The environmental plaintiffs in the Northern Plains case argued that ACOE’s authorization for the Keystone XL pipeline to use NWP 12 for stream and wetland crossings violated the federal Endangered Species Act (ESA), which requires consultation by the permitting agency with the U.S. Fish and Wildlife Service (USFWS) for any regulatory action that may impact listed threatened or endangered (T&E) species or critical habitat.  The pipeline opponents focused on ACOE’s alleged failure to conduct ESA consultation with USWFS when it renewed NWP 12 in 2017.  ACOE and the pipeline proponent argued that there could be no impact on T&E species in any event because one regulatory condition (designated General Condition 18) for use of a NWP in the first case is that there be no negative impact on T&E species, and that consultation for renewal of NWP 12 in 2017 was not required for various reasons.

Judge Morris’ April 15 order sided with the environmental plaintiffs, with a significant twist.  Although the plaintiffs had asked only that the Keystone XL pipeline’s use of NWP 12 be blocked, and although Judge Morris had previously stated that the case would only impact the Keystone XL project, the April 15 order vacated NWP nationally, on the basis that ACOE had not undertaken consultation with USFWS when renewing NWP 12 in 2017.

The result of Judge Morris ruling was that every utility project of any type in the United States – whether pipeline, electric transmission, or other utility – that was relying on NWP 12 to provide regulatory certainty for stream and wetlands crossings could no longer do so.  Through an amended order dated May 11, Judge Morris walked back his original ruling, limiting its applicability to oil and gas pipelines, although still with nationwide effect.

The Ninth Circuit’s May 28 Order summarily denied expedited motions to stay the district court ruling on appeal.  In seeking a stay, the U.S. Department of Justice had strongly decried the procedural irregularity of Judge Morris issuing a ruling with nationwide effect where he had not been asked to do so by the plaintiffs, and where the court had previously stated that the case was local in nature.  Various industry and business groups also weighed in, noting the devastating impact of the nationwide ruling on ongoing pipeline projects employing thousands during the national economic downturn caused by the COVID-19 pandemic.
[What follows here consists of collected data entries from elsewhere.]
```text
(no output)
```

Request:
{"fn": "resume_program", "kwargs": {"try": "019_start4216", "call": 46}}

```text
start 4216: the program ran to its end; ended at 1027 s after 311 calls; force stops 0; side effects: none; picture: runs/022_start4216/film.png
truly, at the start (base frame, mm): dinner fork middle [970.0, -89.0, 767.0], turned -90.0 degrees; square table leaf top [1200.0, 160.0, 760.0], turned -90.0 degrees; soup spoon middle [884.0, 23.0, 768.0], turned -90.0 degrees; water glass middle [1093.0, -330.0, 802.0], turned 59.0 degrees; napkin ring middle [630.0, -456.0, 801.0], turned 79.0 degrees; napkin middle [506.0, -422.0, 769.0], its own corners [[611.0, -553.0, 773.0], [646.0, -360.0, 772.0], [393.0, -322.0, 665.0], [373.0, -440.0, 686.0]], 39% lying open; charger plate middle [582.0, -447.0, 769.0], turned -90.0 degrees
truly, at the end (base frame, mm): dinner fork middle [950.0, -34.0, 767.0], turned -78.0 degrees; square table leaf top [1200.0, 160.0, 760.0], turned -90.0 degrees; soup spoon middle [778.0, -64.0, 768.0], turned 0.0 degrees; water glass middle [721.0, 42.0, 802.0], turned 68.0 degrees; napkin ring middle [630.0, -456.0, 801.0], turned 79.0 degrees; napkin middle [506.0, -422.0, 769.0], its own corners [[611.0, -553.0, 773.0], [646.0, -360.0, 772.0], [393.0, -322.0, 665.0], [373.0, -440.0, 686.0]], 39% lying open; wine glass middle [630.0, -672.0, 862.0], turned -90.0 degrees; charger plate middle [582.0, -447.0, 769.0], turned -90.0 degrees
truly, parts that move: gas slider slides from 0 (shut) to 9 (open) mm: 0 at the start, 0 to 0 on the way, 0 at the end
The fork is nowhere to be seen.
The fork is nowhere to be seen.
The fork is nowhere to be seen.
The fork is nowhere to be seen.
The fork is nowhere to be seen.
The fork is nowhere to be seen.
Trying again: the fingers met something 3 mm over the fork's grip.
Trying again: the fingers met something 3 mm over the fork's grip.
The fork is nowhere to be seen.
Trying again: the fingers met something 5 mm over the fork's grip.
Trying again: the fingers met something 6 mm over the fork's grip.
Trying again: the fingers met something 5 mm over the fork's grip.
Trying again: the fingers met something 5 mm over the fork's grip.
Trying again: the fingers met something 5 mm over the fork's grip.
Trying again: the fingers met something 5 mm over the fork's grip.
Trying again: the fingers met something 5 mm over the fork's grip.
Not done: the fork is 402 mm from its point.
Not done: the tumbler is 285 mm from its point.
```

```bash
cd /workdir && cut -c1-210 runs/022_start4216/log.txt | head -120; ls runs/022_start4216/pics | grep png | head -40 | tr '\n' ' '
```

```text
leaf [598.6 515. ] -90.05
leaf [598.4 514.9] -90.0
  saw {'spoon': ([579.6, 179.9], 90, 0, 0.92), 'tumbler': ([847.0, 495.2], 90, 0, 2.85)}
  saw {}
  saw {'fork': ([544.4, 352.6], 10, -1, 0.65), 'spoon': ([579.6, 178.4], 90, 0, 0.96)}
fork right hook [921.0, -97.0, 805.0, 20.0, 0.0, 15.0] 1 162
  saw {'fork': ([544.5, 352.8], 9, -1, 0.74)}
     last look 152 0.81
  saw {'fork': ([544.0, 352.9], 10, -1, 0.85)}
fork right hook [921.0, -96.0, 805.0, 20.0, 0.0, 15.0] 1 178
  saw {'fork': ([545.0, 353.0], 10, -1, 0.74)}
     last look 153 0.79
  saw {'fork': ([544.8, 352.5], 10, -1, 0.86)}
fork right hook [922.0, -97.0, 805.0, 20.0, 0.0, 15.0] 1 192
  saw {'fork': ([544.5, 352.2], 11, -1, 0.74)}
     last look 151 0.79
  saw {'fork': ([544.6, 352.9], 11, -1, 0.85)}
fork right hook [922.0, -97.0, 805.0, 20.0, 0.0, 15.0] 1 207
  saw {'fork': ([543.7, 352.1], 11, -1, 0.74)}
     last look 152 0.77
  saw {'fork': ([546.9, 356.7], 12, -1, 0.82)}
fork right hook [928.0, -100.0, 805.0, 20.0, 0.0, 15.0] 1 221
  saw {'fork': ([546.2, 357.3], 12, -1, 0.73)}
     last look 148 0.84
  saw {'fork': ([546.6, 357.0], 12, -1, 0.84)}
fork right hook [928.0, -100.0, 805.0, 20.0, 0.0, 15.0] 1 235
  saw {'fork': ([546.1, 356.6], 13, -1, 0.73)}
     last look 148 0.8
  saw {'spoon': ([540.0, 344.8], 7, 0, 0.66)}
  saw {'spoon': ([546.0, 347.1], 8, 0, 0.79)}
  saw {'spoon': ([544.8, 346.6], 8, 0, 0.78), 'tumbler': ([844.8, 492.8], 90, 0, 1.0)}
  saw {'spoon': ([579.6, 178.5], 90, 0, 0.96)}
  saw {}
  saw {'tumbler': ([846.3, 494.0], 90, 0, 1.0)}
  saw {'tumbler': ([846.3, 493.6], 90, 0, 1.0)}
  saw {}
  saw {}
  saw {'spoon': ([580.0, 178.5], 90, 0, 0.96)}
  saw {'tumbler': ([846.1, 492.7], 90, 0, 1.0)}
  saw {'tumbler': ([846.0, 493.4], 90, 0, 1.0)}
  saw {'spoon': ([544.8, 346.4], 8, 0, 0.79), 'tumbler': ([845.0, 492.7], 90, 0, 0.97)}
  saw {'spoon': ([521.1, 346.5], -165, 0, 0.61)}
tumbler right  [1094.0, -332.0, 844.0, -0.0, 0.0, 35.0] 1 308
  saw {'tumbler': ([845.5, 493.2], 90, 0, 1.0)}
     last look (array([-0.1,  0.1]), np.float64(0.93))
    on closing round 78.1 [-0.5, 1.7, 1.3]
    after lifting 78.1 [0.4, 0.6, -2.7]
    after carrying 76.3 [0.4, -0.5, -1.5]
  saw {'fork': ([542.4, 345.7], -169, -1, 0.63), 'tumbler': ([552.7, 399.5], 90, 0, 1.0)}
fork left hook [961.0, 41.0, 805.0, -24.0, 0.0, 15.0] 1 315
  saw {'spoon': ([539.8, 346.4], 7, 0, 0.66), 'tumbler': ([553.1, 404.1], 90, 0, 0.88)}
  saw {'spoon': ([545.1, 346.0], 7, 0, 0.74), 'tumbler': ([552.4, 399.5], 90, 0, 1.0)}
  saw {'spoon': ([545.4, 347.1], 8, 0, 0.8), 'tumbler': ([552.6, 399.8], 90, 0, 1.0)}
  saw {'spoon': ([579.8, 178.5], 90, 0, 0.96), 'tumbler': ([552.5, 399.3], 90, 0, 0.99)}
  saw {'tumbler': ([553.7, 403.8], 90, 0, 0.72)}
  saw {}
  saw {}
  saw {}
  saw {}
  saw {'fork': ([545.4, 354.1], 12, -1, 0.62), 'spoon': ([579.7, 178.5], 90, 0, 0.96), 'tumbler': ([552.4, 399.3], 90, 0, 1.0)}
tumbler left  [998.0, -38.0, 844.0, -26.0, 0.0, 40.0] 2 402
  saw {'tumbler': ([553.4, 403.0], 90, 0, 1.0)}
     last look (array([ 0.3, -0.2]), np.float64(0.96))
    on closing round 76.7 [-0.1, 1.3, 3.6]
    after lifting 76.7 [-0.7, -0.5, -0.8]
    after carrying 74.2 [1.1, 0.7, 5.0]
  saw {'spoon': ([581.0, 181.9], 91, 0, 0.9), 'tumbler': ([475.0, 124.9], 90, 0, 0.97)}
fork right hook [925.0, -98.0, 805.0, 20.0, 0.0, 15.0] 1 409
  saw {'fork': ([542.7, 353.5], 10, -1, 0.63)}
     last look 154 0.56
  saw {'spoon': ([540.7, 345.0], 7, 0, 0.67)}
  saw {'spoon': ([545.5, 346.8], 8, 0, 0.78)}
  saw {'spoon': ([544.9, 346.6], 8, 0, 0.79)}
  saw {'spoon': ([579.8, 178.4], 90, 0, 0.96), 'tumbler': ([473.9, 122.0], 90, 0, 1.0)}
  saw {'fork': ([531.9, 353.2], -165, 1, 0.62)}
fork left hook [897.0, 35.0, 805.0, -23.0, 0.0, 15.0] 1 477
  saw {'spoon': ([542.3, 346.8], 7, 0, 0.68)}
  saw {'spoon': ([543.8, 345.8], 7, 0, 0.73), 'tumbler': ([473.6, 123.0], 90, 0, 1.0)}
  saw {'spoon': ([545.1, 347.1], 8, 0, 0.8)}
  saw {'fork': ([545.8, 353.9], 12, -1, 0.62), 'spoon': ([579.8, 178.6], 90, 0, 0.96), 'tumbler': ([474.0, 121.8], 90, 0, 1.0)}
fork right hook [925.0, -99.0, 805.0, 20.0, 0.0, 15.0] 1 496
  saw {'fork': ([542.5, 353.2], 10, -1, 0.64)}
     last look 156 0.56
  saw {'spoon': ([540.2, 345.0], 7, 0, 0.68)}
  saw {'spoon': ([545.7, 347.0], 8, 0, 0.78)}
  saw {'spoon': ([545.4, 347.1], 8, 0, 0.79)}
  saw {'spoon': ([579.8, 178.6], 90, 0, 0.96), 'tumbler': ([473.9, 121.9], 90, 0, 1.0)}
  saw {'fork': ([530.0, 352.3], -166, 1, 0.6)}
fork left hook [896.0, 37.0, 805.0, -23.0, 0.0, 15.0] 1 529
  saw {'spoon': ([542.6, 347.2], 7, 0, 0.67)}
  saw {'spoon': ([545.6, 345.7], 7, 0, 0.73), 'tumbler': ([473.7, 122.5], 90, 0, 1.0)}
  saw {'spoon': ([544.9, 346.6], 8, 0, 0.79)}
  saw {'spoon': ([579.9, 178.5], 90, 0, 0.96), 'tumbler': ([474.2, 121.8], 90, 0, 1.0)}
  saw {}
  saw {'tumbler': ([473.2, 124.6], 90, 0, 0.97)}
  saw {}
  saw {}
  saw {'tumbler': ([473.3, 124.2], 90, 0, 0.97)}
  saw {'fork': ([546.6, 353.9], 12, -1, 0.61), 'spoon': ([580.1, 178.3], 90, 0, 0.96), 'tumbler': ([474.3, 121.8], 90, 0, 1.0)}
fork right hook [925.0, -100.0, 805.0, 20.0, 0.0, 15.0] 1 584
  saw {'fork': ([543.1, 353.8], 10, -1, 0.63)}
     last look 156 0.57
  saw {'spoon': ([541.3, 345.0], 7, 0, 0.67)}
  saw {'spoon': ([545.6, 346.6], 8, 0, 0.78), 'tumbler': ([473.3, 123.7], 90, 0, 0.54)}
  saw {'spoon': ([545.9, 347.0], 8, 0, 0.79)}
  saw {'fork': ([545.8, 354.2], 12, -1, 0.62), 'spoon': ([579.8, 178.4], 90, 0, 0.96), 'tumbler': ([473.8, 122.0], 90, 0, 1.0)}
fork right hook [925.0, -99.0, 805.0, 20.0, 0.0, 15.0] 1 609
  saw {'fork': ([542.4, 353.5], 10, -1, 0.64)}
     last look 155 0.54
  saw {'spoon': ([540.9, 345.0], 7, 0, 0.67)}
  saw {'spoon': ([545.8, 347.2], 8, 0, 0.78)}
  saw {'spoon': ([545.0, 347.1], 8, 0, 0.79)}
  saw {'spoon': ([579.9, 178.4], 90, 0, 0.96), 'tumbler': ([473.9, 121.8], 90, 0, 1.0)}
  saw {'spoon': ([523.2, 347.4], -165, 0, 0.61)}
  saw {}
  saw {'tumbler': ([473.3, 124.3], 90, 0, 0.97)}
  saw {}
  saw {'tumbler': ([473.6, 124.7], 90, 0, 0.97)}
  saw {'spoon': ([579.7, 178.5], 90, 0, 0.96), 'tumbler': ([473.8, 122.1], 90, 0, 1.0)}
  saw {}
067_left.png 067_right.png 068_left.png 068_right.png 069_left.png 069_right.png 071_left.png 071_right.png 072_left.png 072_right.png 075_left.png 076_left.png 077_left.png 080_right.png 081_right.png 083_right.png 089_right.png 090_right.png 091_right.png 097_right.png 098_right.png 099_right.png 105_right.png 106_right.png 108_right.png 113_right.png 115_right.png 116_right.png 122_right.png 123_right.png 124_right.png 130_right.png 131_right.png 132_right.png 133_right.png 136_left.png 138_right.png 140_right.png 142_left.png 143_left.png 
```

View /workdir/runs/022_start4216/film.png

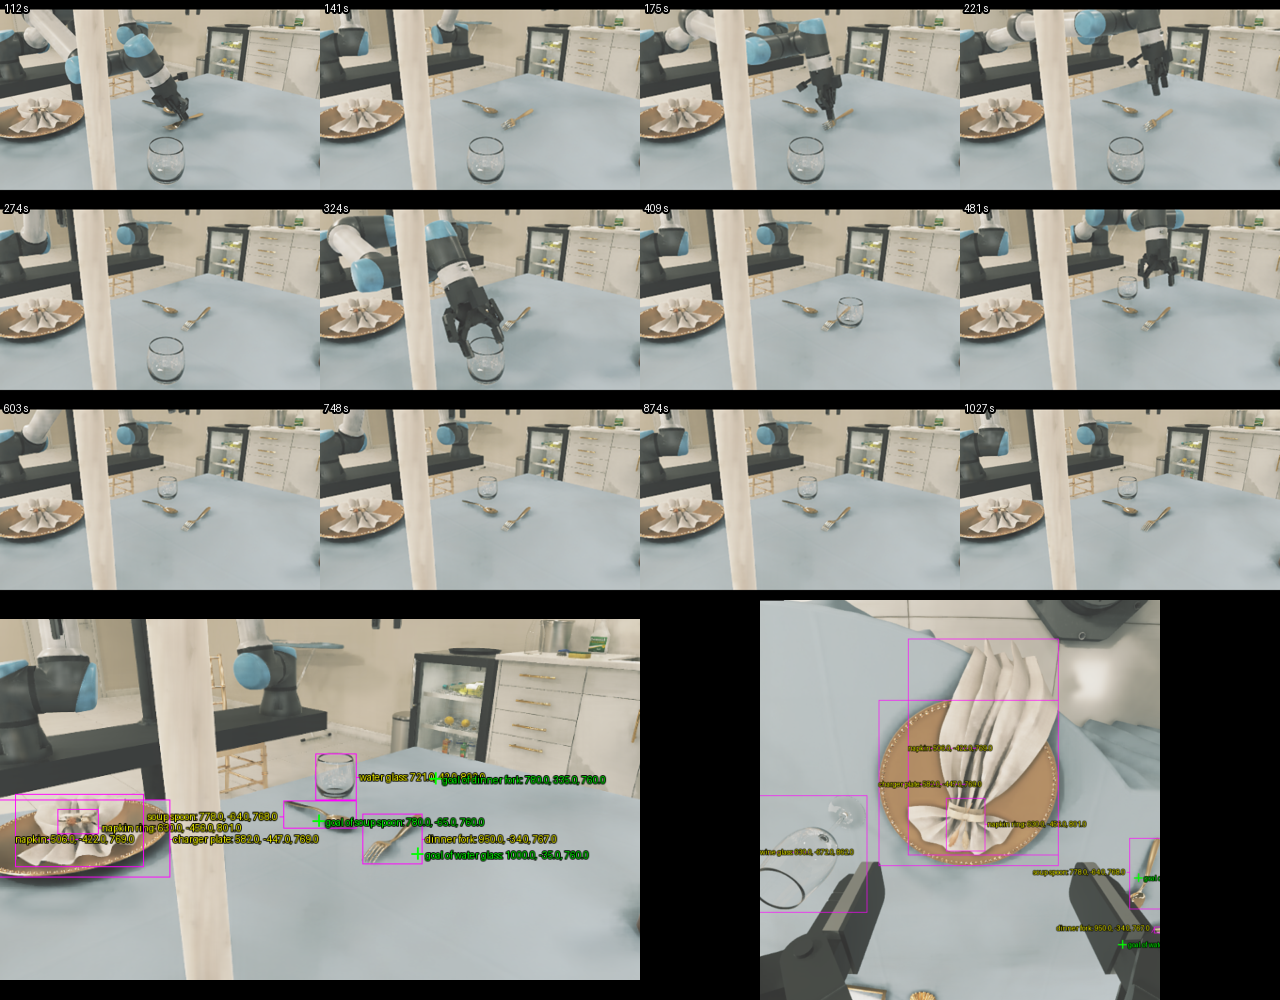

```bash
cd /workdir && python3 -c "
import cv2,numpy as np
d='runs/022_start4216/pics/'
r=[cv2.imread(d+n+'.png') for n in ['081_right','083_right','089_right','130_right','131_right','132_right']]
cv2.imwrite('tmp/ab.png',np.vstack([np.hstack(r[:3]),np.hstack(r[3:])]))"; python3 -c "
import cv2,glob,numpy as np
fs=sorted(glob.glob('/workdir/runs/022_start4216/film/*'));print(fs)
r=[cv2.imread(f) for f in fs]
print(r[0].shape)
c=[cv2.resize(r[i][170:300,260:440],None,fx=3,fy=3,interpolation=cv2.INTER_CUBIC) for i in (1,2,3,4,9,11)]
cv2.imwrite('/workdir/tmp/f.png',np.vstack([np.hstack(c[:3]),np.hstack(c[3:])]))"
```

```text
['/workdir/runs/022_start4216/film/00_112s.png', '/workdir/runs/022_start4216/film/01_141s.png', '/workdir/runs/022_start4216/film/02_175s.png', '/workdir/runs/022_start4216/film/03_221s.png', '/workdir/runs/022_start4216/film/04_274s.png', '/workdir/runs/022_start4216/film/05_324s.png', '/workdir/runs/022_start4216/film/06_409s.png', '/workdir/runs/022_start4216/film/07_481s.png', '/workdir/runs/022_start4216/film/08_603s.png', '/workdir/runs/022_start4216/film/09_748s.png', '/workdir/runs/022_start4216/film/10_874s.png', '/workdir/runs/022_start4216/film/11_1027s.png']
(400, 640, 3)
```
Denial of the stay means that NWP 12 is unavailable for permitting of oil and gas pipelines pending a decision on the merits, unless USDOJ or the industry parties seek and are able to obtain a stay from the U.S. Supreme Court.  As importantly, if the District Court’s ruling that ACOE should have undertaken formal ESA consultations with USFWS when renewing NWP 12 in 2017 is upheld on the merits by the 9th Circuit, the decision could create a basis for project opponents to challenge use of NWPs by other industries.  Businesses with current and future activities that may affect streams and wetlands, and that utilize other NWPs, should follow the case closely.